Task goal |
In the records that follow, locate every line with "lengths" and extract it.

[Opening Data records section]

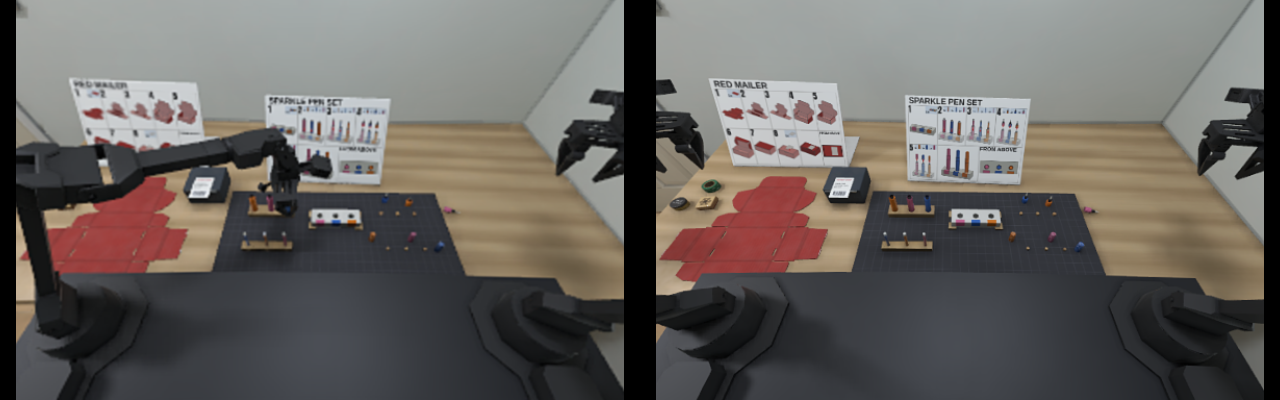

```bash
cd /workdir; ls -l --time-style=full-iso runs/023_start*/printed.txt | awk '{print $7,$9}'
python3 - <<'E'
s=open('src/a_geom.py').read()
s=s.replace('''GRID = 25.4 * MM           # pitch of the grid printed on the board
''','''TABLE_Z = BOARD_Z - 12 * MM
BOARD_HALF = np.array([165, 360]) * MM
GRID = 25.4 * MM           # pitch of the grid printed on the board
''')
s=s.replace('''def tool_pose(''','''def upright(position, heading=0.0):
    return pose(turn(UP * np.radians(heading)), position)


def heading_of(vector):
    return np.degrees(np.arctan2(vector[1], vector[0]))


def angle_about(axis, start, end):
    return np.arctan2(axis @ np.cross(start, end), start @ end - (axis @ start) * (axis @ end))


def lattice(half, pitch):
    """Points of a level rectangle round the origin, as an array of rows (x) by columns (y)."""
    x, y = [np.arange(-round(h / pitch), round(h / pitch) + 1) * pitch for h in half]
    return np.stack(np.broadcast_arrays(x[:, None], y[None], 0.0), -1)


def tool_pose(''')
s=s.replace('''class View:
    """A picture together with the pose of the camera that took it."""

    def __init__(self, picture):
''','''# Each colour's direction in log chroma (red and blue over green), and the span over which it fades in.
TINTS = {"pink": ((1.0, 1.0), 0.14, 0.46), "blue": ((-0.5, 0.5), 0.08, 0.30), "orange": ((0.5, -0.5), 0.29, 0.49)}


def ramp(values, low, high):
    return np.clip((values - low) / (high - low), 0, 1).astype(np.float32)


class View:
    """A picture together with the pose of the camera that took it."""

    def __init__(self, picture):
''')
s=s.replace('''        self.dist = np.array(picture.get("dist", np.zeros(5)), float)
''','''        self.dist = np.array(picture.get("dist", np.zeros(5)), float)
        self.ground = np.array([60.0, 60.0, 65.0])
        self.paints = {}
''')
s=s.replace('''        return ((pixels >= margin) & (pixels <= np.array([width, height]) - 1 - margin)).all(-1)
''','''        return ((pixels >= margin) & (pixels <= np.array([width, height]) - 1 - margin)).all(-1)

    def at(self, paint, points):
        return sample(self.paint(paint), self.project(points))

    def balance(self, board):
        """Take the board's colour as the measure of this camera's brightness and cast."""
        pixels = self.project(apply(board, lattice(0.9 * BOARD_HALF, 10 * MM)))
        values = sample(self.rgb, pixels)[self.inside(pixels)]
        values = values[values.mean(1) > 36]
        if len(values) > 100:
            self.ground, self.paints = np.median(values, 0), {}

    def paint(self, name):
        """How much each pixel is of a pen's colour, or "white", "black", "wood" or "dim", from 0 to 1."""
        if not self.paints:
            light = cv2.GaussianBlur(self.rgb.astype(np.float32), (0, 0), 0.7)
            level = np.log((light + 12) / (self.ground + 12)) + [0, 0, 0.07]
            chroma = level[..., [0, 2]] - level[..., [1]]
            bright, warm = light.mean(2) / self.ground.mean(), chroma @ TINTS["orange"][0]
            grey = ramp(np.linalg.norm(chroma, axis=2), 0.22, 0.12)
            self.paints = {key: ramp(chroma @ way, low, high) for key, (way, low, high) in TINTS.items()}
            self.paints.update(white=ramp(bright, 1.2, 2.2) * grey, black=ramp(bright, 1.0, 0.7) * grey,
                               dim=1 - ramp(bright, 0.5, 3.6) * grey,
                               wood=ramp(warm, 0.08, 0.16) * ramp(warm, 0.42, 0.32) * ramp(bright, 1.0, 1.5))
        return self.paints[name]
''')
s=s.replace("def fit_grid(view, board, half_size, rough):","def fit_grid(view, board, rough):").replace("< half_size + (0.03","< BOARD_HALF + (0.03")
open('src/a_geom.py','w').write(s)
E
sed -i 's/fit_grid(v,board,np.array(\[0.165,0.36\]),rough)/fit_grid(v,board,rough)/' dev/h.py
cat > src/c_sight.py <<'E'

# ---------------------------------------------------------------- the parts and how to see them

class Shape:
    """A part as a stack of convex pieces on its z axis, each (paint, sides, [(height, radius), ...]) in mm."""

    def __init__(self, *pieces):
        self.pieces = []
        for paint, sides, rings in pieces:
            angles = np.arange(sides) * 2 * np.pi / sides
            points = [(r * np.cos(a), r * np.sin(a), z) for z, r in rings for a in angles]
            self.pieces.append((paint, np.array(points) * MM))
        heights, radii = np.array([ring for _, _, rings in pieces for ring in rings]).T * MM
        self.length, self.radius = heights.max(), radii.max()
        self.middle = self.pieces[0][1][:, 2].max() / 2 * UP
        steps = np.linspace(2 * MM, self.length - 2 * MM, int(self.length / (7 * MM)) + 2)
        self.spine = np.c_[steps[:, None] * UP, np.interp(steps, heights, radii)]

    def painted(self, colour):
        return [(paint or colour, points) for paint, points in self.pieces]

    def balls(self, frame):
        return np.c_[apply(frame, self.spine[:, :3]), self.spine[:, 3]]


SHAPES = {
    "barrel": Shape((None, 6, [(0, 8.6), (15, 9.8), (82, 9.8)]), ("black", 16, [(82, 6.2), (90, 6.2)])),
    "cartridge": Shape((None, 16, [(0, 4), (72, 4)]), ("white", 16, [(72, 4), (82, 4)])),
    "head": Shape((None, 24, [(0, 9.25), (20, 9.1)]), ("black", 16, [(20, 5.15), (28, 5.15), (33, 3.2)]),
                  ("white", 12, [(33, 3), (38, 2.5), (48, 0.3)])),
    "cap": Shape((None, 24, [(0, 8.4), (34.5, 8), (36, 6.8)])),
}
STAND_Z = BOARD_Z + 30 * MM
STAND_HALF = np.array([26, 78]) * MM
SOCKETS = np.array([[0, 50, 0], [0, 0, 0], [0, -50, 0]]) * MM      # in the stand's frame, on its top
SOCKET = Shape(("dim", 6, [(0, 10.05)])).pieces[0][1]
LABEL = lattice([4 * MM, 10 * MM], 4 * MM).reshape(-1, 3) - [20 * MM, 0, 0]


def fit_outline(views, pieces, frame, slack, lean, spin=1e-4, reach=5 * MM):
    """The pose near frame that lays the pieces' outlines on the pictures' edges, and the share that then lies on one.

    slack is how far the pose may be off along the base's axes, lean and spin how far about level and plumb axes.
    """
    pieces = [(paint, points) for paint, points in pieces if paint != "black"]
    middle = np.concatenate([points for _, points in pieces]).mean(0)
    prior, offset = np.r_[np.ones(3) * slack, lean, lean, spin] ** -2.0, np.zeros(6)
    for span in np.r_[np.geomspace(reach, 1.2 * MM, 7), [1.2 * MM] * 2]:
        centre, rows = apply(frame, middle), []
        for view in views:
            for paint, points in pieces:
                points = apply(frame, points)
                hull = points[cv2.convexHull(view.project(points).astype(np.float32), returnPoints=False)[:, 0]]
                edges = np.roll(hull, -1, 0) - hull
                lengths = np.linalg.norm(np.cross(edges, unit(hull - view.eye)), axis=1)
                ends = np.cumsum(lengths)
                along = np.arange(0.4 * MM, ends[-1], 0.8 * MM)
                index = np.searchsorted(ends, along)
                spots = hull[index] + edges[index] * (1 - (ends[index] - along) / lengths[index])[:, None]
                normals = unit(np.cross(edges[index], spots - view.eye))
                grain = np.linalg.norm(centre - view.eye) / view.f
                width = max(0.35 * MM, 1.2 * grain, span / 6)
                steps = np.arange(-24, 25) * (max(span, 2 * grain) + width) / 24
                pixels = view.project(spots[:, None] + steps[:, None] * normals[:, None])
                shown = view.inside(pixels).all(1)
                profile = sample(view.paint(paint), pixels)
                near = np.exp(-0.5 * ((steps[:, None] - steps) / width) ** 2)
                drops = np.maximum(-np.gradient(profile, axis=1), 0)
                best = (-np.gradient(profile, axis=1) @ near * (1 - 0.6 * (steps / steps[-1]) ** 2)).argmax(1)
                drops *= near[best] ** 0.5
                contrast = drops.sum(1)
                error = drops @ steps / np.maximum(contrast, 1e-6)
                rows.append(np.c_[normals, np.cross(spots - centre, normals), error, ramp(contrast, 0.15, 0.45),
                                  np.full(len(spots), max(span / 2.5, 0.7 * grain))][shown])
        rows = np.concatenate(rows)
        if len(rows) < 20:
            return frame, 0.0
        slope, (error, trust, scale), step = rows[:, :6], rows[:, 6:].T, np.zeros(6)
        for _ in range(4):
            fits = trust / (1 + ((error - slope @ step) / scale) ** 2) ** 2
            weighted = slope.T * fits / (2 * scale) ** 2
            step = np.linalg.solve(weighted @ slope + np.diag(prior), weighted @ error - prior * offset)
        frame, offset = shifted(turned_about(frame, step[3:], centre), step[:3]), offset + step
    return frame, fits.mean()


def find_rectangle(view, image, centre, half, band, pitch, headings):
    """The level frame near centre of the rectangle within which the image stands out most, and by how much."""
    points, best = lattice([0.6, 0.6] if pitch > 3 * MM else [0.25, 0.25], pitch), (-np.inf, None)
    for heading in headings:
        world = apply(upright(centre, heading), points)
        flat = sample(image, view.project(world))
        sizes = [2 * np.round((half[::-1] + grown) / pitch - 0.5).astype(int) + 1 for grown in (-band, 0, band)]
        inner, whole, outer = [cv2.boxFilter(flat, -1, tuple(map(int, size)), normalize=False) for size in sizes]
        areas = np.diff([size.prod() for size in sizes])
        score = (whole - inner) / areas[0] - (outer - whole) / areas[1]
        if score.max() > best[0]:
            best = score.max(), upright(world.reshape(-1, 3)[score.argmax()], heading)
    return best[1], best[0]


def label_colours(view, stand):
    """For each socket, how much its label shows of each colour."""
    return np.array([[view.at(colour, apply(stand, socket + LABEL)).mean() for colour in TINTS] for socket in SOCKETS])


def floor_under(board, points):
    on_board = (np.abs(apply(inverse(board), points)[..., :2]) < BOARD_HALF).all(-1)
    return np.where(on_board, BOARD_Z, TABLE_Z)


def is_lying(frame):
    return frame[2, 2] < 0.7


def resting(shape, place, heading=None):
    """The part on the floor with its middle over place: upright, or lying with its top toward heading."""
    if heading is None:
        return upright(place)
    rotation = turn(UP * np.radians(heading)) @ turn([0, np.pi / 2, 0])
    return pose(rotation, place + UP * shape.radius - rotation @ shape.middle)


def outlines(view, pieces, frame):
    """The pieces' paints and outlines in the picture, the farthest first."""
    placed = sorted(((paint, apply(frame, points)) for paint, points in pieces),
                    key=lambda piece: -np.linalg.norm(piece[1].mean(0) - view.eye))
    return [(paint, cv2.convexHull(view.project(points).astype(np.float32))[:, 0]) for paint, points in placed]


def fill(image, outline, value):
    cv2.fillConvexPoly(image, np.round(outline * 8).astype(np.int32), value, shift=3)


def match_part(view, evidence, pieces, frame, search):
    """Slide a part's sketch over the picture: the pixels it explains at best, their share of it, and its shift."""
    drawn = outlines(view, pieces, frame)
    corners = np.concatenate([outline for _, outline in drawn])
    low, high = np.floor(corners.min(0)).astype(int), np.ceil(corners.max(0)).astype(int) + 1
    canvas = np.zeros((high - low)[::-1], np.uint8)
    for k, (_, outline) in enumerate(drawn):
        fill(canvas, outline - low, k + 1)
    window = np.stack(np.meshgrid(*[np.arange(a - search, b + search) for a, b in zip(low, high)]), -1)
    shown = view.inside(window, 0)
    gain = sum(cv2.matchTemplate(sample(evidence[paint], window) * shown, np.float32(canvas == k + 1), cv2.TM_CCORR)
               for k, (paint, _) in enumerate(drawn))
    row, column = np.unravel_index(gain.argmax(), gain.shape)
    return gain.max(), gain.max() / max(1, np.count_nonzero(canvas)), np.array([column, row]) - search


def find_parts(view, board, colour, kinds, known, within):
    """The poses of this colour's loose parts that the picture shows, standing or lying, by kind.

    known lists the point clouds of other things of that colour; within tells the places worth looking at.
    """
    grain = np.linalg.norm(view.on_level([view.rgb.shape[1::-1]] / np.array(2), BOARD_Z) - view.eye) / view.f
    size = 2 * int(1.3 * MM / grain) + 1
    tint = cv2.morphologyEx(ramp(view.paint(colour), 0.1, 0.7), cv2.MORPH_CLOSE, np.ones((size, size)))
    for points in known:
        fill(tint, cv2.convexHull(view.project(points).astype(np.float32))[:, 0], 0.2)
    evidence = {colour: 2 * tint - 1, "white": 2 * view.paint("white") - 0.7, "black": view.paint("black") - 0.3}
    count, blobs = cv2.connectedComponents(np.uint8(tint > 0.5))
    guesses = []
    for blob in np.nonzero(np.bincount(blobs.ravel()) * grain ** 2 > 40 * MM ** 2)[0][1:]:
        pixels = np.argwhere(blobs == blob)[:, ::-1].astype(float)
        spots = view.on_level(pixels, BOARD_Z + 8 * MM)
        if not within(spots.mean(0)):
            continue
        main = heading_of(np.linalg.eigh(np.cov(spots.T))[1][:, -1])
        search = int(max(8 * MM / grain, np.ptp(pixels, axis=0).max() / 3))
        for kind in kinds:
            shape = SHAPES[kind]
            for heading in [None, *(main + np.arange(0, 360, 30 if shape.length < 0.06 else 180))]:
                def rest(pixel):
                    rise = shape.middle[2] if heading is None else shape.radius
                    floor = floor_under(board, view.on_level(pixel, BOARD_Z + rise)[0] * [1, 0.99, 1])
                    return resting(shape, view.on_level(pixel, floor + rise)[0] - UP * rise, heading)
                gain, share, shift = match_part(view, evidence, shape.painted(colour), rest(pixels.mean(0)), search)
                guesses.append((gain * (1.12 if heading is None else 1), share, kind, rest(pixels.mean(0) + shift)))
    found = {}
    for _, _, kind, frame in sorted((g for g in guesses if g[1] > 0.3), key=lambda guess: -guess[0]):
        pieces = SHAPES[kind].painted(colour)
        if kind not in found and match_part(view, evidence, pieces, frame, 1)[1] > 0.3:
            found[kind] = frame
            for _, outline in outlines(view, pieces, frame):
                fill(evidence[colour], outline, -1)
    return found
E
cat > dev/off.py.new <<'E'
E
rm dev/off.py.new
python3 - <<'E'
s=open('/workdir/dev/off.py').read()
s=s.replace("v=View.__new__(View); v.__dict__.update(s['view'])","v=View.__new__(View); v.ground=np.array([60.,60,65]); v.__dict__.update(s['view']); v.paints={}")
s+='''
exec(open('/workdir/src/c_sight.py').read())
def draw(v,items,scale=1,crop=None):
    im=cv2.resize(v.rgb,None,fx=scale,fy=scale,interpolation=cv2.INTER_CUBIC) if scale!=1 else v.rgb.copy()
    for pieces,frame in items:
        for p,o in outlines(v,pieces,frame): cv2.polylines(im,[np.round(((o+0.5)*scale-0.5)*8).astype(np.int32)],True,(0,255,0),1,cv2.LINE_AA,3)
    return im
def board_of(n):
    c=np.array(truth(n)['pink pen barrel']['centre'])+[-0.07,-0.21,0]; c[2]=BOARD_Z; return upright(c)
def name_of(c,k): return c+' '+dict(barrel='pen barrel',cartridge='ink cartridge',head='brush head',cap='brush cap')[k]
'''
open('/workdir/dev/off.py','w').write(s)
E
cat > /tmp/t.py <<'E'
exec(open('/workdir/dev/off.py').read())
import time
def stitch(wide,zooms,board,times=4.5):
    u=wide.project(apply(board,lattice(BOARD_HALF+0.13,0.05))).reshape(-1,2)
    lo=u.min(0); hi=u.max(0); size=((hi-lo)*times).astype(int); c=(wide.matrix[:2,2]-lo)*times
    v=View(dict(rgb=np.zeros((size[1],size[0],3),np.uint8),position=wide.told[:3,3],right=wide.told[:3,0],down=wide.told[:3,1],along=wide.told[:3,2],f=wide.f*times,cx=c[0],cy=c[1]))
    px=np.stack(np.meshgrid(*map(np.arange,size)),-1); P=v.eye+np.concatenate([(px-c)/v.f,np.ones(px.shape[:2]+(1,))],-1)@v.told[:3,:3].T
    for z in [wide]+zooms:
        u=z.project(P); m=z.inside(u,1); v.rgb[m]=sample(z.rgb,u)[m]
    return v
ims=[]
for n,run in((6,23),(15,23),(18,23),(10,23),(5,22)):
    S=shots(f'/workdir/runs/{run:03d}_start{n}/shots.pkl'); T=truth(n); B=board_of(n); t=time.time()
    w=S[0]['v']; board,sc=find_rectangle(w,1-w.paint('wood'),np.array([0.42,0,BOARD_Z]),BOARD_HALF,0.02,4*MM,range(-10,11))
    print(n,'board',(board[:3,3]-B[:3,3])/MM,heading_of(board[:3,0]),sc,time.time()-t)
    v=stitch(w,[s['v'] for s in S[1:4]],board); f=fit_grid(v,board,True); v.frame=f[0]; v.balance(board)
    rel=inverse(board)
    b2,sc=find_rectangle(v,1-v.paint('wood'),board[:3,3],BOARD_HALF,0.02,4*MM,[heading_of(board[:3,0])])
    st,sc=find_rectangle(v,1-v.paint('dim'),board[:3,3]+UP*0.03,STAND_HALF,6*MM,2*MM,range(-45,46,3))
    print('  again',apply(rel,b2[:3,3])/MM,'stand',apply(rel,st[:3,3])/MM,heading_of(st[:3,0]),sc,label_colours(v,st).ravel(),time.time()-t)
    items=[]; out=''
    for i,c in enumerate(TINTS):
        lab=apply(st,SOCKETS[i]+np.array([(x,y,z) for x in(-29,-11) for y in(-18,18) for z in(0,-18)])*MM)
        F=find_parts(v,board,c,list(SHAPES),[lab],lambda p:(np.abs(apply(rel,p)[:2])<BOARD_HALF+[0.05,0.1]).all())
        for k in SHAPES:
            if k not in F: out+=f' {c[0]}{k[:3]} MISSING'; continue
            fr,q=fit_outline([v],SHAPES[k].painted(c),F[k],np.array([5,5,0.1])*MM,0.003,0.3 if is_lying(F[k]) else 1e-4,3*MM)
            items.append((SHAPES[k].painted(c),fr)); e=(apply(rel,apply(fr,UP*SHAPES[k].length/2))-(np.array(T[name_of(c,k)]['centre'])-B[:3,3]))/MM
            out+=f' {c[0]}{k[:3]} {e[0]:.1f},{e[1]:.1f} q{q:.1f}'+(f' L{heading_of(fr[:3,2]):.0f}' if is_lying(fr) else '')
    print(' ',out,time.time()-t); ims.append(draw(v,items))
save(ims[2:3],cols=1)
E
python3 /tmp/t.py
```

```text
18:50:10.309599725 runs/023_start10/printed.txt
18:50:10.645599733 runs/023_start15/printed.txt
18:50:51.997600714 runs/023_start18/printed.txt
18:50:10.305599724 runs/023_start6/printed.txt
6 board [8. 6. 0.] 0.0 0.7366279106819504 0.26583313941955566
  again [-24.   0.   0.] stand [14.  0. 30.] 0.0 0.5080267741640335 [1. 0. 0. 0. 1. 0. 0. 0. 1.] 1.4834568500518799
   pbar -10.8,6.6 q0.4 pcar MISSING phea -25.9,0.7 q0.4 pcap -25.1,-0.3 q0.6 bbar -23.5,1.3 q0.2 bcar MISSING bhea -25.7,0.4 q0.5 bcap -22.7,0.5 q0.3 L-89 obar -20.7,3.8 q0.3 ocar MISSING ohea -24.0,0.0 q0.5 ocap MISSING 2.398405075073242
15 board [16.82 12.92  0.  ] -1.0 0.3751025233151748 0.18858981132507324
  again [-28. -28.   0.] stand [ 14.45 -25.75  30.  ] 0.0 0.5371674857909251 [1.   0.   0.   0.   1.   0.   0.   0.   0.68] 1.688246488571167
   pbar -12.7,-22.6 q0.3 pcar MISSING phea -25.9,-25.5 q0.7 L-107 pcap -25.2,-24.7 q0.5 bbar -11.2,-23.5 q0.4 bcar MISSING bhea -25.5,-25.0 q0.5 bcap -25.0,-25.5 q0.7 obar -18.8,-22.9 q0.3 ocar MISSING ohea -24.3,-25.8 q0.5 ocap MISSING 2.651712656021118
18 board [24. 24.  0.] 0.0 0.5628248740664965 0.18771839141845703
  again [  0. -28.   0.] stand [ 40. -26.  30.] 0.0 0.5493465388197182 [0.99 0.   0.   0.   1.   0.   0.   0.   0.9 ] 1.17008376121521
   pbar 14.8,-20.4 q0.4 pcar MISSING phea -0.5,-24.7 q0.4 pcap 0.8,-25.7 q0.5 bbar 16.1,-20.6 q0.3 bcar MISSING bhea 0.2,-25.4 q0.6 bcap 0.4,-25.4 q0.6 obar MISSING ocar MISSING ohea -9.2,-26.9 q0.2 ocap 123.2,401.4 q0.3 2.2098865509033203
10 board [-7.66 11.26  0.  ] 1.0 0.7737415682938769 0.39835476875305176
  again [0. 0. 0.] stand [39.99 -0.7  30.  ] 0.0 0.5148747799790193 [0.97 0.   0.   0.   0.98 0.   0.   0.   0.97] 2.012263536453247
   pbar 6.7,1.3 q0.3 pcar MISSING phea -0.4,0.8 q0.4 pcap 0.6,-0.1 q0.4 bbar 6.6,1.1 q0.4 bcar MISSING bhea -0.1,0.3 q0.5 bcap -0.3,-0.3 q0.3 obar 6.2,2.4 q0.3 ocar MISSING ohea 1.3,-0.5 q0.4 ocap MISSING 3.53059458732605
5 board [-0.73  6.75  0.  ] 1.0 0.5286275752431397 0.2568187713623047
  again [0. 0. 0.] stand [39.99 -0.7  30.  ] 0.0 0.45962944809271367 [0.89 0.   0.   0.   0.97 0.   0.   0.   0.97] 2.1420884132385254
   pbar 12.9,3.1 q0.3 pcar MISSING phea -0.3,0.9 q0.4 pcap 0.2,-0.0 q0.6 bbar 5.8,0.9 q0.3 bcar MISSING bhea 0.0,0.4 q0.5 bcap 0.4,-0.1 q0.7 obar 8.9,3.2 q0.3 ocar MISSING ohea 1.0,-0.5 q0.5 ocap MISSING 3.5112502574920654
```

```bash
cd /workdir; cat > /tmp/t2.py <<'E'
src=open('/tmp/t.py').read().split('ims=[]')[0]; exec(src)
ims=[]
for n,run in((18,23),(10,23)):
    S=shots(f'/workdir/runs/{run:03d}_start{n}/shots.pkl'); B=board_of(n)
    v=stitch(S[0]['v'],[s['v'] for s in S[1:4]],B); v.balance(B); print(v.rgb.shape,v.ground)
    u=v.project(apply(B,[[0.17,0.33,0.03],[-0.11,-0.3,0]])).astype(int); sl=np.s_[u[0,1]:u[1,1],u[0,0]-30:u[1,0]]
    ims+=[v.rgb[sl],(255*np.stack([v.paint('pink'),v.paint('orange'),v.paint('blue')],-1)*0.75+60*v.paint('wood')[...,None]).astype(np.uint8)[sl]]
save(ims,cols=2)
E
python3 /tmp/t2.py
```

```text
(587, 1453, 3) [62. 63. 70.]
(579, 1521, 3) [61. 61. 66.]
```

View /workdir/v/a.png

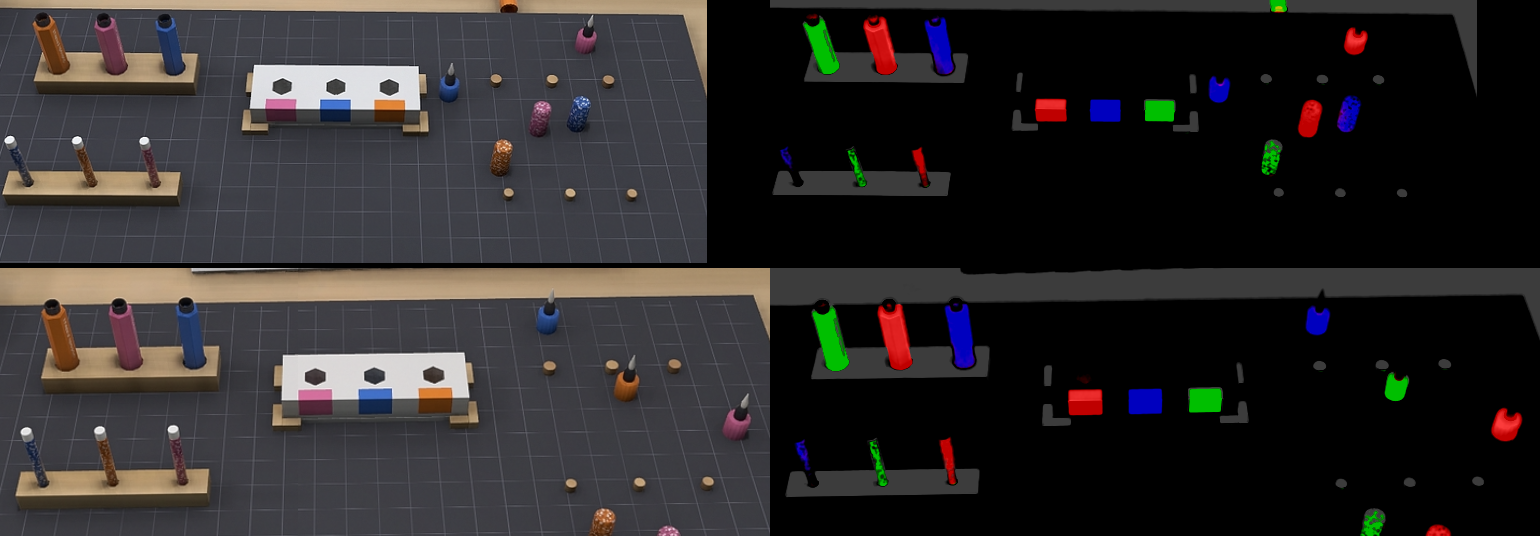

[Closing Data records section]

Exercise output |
                lengths = np.linalg.norm(np.cross(edges, unit(hull - view.eye)), axis=1)
                ends = np.cumsum(lengths)
                spots = hull[index] + edges[index] * (1 - (ends[index] - along) / lengths[index])[:, None]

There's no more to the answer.